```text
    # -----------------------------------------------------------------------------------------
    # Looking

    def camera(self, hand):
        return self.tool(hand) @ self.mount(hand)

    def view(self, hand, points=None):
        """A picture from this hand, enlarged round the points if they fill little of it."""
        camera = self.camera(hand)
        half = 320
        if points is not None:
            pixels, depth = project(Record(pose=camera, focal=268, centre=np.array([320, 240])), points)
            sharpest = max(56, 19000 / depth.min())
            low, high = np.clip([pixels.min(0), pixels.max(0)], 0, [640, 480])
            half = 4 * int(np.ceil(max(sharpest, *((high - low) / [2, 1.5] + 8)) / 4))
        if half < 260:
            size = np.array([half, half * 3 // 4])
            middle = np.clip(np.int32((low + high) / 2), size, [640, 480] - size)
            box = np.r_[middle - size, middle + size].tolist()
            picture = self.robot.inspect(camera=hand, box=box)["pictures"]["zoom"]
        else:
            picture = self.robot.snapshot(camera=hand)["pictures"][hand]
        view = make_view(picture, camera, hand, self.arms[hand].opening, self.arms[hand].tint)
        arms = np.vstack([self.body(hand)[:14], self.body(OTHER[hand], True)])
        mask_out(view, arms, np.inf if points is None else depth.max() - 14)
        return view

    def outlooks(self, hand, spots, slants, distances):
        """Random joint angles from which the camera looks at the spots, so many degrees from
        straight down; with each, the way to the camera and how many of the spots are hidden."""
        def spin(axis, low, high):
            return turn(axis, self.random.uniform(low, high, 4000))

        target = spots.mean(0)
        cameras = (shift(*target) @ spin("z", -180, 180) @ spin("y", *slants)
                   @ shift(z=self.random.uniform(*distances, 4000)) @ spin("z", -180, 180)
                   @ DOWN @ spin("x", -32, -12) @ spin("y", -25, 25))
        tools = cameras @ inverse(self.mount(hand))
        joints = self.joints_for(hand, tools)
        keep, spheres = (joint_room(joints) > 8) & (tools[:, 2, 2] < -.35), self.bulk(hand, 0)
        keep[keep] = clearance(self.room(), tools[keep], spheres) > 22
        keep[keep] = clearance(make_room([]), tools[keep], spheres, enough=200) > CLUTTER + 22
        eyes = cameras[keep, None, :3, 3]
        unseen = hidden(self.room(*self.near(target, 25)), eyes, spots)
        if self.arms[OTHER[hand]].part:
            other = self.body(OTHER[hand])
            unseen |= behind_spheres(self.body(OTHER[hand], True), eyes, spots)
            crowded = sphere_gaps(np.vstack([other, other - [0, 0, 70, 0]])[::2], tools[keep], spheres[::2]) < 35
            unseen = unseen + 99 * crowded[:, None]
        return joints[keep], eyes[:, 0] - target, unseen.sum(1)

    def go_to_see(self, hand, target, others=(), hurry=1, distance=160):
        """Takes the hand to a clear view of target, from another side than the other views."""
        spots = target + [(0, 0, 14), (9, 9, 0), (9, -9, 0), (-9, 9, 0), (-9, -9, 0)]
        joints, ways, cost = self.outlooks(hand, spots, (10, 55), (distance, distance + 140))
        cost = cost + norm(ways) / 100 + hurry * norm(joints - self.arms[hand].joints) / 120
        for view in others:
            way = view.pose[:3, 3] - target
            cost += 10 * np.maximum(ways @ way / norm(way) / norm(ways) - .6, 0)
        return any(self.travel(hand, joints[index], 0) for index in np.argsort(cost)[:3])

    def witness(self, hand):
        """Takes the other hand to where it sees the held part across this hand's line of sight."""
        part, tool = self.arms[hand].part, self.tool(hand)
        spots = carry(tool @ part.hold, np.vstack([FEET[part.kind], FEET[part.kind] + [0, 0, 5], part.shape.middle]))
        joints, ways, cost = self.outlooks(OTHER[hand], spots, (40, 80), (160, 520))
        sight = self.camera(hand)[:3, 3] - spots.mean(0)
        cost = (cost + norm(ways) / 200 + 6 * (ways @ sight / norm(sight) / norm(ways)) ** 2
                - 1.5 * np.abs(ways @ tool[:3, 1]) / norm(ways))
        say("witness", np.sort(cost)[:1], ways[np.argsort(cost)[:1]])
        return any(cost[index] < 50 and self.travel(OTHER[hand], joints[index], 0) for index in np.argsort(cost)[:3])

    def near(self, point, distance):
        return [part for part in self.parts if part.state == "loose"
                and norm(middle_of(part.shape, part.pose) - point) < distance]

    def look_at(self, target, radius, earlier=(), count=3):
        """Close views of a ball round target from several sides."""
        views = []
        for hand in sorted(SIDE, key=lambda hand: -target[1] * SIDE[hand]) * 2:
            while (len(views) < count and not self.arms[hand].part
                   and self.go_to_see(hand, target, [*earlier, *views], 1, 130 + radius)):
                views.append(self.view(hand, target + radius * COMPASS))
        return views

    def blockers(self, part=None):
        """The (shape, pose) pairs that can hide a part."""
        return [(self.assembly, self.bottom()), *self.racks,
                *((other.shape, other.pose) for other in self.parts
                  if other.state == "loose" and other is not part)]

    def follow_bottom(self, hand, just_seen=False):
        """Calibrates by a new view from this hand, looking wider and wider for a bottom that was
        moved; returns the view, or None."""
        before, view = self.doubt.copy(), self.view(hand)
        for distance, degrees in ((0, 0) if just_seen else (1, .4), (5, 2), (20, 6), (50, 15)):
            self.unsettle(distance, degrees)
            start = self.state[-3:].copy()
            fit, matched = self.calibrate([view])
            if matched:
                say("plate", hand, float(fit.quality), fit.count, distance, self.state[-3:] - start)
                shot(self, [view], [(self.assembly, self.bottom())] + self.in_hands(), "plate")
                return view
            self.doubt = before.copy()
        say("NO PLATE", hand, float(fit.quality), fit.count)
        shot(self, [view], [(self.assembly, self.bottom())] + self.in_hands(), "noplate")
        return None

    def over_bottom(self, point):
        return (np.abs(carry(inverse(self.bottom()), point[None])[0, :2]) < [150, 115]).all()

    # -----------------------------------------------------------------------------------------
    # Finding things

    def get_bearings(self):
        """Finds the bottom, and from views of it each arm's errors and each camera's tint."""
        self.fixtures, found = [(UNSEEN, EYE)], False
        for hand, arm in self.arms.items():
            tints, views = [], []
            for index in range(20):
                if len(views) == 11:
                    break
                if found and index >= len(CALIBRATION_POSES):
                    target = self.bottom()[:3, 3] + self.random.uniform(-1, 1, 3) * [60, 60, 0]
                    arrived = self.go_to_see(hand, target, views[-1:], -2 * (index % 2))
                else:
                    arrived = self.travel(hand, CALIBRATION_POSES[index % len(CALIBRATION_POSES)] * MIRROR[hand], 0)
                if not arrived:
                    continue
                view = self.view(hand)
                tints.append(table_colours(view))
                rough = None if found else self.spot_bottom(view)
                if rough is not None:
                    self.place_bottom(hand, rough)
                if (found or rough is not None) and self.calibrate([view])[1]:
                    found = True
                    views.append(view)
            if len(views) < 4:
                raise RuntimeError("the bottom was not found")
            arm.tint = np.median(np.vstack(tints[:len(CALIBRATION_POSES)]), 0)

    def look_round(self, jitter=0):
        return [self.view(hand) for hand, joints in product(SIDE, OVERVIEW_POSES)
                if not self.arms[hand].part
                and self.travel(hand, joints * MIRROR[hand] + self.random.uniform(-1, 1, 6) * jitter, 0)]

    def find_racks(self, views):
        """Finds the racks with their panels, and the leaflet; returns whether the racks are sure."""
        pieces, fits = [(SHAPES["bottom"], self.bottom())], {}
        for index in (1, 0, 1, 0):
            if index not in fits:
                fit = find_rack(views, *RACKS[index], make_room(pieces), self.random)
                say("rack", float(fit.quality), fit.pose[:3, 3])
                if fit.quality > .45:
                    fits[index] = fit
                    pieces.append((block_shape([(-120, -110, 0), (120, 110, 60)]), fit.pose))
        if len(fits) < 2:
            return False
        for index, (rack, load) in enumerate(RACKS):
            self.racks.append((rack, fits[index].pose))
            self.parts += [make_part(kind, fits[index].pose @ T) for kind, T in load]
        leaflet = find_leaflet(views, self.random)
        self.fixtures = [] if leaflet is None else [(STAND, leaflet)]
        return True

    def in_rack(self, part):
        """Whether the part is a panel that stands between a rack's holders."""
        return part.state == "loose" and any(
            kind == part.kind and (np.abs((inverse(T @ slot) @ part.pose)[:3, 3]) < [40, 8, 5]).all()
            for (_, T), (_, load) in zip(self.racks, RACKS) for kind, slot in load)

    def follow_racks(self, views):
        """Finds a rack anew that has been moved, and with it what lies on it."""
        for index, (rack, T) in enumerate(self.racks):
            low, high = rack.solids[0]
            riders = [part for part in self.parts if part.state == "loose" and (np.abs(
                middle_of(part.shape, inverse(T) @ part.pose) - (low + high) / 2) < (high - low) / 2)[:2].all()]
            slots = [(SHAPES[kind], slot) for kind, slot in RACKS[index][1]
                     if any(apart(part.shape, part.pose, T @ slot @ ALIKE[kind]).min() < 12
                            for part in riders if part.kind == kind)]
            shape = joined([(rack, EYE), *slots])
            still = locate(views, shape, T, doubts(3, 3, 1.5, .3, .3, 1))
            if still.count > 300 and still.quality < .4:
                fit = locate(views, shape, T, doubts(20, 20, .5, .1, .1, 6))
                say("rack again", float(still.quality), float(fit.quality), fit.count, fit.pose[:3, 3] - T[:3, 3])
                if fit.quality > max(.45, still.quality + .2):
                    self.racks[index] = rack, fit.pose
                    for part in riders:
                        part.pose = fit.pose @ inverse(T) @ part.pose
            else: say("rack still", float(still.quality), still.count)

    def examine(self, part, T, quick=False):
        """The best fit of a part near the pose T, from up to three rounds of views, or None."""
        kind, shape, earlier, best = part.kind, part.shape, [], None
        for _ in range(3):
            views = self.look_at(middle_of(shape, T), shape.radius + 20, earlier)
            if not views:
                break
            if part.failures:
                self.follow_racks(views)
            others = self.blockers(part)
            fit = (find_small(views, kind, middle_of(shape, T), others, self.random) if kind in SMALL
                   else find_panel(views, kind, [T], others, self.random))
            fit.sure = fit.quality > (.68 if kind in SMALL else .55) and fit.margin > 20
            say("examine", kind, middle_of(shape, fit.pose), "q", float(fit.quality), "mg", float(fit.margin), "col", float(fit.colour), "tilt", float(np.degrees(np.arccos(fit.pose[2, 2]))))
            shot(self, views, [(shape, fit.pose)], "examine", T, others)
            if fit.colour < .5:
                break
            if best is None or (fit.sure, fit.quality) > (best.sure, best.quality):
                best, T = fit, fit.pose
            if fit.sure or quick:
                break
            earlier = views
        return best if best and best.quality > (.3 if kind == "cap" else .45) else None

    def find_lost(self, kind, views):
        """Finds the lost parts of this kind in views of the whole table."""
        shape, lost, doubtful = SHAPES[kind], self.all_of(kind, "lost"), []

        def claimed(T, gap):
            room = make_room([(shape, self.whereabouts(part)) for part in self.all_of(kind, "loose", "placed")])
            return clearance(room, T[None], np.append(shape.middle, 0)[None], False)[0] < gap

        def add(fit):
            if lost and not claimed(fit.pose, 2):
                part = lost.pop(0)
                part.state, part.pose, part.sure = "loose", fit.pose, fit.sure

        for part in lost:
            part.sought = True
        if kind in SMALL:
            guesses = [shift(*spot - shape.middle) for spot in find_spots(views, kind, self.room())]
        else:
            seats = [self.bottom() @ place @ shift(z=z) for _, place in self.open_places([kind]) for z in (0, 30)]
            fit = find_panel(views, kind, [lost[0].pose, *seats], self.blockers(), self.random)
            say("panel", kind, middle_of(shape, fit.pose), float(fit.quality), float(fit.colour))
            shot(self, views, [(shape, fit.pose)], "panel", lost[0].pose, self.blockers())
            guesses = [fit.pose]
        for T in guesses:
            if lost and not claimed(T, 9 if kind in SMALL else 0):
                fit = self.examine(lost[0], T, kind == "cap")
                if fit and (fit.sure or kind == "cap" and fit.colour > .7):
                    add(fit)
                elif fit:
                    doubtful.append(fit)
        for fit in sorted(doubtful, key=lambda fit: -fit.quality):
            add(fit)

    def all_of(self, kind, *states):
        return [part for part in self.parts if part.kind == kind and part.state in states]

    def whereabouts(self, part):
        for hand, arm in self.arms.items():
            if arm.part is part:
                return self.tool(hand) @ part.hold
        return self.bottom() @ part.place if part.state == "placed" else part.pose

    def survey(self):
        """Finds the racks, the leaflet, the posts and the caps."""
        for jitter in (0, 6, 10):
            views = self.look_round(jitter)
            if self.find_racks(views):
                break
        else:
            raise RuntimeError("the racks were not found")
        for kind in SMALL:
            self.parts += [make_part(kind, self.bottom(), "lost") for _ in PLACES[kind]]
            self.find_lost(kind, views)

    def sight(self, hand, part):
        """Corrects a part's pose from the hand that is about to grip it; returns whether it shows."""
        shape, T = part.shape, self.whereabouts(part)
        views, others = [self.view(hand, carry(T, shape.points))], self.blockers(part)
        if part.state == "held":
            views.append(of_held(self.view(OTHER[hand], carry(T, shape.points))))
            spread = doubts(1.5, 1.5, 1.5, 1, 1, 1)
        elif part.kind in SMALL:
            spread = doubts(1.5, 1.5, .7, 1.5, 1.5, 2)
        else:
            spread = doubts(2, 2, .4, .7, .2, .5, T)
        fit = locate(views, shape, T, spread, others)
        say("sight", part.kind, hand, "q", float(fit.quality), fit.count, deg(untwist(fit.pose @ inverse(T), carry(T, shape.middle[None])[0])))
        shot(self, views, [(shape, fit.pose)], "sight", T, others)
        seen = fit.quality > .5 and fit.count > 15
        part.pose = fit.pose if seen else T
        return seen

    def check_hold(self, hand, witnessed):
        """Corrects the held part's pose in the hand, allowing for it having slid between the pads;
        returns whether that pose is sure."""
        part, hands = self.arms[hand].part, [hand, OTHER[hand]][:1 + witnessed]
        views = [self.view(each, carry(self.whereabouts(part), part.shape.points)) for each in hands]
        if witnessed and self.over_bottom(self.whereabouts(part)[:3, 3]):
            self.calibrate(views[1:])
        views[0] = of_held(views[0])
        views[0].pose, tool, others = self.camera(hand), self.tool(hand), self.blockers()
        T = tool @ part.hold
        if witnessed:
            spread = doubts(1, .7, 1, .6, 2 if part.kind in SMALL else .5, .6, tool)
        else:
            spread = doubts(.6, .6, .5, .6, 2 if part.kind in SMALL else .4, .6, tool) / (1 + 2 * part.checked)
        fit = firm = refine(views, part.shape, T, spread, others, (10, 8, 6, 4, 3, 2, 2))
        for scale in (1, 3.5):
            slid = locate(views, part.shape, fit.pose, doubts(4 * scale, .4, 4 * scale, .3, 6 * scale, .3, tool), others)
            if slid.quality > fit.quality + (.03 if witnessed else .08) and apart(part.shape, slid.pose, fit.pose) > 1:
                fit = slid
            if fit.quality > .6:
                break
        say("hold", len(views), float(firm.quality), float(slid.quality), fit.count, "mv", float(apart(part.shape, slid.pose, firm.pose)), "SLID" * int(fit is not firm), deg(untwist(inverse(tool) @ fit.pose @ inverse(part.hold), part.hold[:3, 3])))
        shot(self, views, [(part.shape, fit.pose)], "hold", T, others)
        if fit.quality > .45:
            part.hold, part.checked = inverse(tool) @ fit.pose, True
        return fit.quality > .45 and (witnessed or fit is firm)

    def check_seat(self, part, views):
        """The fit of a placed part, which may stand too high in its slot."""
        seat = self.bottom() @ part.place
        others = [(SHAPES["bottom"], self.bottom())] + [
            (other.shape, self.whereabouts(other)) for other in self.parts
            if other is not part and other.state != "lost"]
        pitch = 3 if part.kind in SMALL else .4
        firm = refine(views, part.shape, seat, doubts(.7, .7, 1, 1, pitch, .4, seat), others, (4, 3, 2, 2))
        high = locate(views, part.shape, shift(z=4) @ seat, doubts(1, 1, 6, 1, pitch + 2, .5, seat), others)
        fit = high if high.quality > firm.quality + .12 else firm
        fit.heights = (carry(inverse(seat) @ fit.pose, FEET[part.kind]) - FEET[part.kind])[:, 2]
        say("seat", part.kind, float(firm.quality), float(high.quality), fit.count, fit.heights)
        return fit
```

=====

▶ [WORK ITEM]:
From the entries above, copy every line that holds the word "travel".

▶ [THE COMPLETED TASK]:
        return any(self.travel(hand, joints[index], 0) for index in np.argsort(cost)[:3])
        return any(cost[index] < 50 and self.travel(OTHER[hand], joints[index], 0) for index in np.argsort(cost)[:3])
                    arrived = self.travel(hand, CALIBRATION_POSES[index % len(CALIBRATION_POSES)] * MIRROR[hand], 0)
                and self.travel(hand, joints * MIRROR[hand] + self.random.uniform(-1, 1, 6) * jitter, 0)]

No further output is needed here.